A WA health breakthrough could make it easier to predict cancer or cardiovascular disease from a simple scan that costs as much as a cup of coffee and exposes patients to the same amount of radiation as flying from Perth to London.

Edith Cowan University researchers have developed an artificial intelligence system that uses bone density scans — commonly known as DEXA scans — and ultrasounds to help medical experts pick up early signs of serious diseases.

If successfully commercialised, the ECU-developed algorithm could pave the way for early detection and treatment of heart disease, cancer and diabetes-related blindness.

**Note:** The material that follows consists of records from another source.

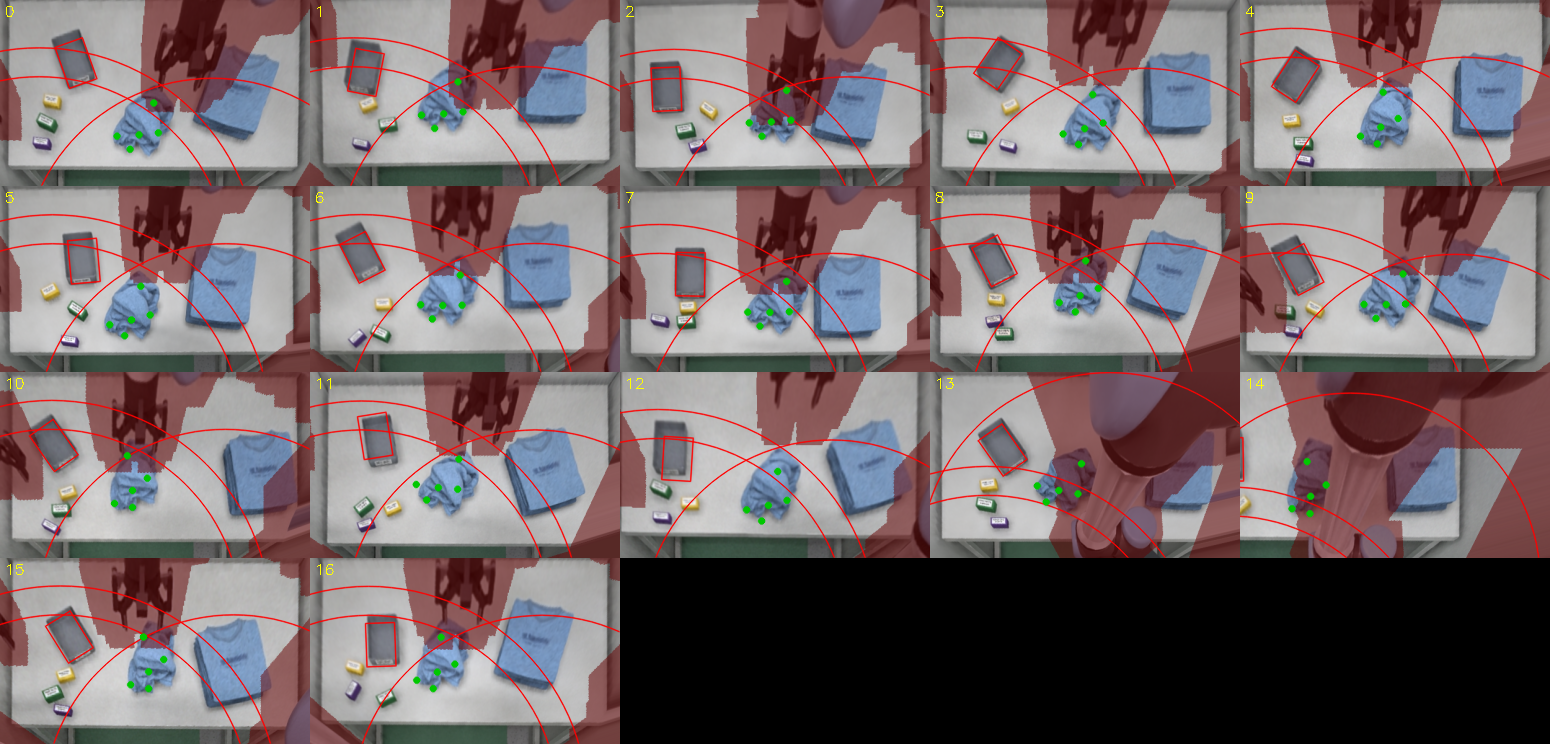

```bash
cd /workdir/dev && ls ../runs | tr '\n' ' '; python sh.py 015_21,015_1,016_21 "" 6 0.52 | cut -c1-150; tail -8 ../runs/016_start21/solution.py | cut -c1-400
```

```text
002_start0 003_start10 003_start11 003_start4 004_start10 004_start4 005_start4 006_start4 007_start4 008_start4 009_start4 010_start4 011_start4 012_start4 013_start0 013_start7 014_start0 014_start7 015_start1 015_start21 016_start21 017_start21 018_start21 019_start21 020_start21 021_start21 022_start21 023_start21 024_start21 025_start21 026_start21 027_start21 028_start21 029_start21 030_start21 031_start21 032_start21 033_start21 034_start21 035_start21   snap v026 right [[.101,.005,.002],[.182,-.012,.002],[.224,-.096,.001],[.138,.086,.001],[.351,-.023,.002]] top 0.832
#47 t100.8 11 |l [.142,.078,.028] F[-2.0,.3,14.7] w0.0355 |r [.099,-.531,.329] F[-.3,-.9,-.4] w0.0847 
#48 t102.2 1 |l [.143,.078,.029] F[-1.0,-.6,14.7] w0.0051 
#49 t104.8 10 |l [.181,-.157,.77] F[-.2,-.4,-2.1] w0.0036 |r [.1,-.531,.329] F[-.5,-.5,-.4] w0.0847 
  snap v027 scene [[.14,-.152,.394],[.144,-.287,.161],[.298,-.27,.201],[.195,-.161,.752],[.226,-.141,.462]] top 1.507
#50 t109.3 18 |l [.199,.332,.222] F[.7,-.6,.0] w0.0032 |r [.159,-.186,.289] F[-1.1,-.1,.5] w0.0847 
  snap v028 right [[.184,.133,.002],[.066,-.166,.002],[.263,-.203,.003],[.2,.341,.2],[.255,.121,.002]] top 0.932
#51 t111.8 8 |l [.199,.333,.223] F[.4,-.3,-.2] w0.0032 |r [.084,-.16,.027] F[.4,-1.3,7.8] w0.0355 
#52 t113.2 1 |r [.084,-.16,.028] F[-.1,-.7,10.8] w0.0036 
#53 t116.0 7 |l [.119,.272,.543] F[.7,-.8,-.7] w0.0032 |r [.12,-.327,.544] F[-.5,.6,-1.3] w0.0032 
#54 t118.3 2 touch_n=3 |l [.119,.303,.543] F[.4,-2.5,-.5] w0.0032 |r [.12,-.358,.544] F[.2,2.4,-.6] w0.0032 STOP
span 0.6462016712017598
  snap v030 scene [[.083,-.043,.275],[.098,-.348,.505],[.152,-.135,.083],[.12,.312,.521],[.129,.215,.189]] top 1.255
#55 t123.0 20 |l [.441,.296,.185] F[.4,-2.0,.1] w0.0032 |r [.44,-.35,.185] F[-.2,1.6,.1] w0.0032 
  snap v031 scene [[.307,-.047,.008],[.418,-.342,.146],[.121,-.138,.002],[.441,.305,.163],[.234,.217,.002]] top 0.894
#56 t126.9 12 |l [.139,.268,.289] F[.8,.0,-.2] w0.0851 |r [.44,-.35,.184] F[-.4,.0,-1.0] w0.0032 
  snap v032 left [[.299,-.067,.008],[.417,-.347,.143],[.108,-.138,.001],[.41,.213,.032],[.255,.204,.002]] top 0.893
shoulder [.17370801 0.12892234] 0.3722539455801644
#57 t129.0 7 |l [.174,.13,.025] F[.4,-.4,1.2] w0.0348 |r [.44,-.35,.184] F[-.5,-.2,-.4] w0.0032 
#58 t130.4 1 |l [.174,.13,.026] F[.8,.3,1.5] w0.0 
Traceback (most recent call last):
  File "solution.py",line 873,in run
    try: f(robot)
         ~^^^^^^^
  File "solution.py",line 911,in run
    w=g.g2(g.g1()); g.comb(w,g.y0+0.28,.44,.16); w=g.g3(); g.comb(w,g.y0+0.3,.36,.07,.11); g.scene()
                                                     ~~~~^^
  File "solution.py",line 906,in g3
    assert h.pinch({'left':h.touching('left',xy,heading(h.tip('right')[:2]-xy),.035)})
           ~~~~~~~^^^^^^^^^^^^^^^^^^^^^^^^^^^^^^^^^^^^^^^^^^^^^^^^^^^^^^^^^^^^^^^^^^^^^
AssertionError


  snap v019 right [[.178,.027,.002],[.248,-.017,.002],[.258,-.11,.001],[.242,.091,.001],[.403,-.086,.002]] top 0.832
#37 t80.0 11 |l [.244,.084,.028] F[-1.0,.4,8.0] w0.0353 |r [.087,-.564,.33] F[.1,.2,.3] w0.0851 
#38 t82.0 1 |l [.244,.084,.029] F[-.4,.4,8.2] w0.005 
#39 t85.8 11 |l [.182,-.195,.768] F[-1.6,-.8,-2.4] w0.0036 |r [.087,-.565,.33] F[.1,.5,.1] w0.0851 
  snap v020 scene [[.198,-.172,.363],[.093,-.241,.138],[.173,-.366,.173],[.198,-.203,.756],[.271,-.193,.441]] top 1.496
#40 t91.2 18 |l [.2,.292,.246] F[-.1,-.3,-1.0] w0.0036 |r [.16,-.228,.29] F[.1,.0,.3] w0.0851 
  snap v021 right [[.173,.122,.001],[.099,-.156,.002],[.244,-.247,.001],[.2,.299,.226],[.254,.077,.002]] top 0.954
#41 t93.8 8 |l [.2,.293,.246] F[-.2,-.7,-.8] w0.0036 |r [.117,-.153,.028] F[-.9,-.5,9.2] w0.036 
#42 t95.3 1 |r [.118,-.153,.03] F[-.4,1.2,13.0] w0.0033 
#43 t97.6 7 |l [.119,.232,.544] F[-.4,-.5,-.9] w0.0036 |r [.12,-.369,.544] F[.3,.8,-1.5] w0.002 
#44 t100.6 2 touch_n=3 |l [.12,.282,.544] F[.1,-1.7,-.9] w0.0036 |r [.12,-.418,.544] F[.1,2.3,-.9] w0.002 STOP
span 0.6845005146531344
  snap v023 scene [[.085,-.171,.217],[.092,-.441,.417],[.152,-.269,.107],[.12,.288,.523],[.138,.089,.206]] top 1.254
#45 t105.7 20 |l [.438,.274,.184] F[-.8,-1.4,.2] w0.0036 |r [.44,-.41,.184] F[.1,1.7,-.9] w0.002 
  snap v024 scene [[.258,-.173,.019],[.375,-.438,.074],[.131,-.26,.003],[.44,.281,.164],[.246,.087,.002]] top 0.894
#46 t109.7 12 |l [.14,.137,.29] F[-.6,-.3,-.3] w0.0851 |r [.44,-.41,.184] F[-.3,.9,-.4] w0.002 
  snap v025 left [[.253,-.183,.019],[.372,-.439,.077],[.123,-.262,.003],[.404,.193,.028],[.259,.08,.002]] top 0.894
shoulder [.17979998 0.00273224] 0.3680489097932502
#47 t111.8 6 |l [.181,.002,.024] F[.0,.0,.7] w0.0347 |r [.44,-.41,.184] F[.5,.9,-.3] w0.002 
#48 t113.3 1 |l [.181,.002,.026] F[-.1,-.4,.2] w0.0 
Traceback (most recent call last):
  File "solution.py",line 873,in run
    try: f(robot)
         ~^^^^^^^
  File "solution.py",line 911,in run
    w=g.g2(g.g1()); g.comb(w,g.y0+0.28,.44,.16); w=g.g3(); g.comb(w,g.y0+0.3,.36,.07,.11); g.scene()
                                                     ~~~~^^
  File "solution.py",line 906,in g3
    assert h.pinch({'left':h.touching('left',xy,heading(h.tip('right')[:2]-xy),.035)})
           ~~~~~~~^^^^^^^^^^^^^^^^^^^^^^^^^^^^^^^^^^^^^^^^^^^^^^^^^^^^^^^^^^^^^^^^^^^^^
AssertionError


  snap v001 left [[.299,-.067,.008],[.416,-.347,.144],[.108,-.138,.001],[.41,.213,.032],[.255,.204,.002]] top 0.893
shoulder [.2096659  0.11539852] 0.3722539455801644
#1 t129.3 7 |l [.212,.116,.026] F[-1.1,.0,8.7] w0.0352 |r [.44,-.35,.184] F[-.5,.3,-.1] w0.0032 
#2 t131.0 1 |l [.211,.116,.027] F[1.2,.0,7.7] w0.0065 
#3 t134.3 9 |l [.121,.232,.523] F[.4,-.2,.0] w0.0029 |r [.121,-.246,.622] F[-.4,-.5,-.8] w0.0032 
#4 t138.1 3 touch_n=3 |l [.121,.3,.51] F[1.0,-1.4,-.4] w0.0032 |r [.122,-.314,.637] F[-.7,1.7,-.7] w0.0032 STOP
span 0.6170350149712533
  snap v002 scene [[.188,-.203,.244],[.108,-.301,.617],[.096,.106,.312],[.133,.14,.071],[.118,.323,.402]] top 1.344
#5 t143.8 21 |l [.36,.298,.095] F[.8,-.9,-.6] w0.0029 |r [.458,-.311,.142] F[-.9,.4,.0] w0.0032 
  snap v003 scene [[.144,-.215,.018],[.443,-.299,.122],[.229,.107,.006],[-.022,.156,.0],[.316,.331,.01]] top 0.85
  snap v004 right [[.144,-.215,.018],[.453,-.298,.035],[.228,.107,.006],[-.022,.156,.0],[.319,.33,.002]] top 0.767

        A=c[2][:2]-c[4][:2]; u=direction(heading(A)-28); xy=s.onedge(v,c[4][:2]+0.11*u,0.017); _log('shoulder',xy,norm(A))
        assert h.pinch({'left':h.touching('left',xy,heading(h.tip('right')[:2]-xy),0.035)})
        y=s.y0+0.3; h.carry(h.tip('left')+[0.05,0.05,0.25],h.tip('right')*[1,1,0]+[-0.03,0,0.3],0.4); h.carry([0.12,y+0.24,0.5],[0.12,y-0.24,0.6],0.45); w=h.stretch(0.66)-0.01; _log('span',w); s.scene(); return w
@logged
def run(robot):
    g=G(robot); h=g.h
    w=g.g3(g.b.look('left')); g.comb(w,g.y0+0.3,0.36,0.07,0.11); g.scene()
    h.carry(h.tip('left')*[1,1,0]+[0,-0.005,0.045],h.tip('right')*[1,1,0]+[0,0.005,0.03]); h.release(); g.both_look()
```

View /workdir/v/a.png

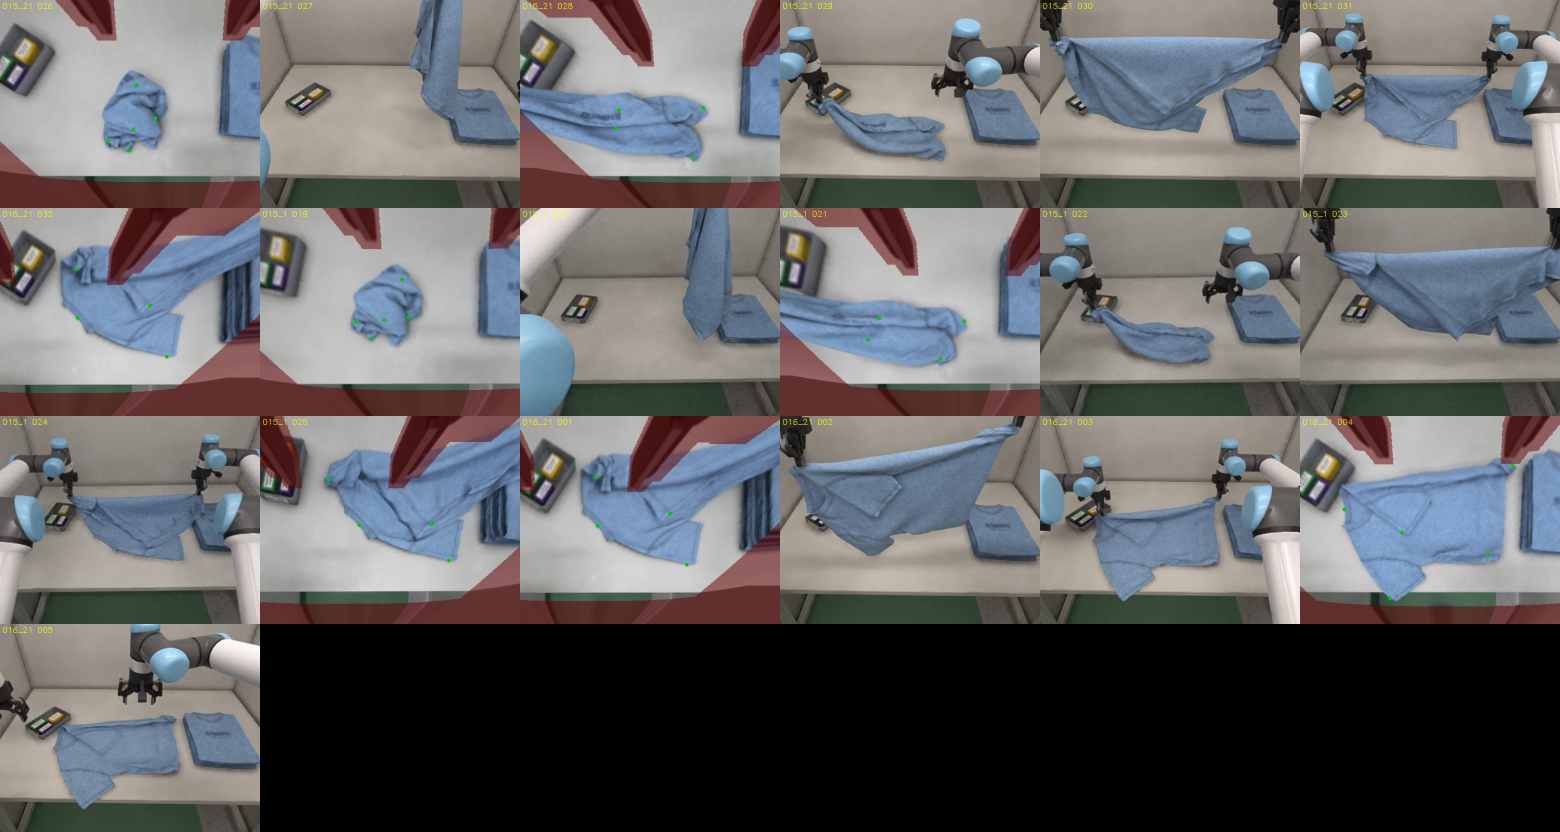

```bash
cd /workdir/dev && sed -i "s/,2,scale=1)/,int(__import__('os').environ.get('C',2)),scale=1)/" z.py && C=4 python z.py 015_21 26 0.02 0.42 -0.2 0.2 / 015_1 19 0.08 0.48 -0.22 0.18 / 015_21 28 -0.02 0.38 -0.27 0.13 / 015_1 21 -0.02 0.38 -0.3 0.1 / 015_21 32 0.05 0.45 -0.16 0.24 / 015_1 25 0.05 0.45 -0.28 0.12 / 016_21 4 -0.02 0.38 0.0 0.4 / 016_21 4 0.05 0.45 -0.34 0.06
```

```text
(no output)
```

ECU researcher Afsah Saleem said many chronic illnesses such as cardiovascular disease, which is responsible for one in four deaths, and diabetic retinopathy, a leading cause of blindness, were difficult to detect in the early stages “because they lack obvious symptoms”.

“Current diagnostic methods frequently rely on manual assessments of medical scans, which is a time-consuming, expensive, and subjective process,” she said. “Being a machine learning scientist and working in medical imaging, our aim is to prevent or delay permanent health losses from chronic diseases.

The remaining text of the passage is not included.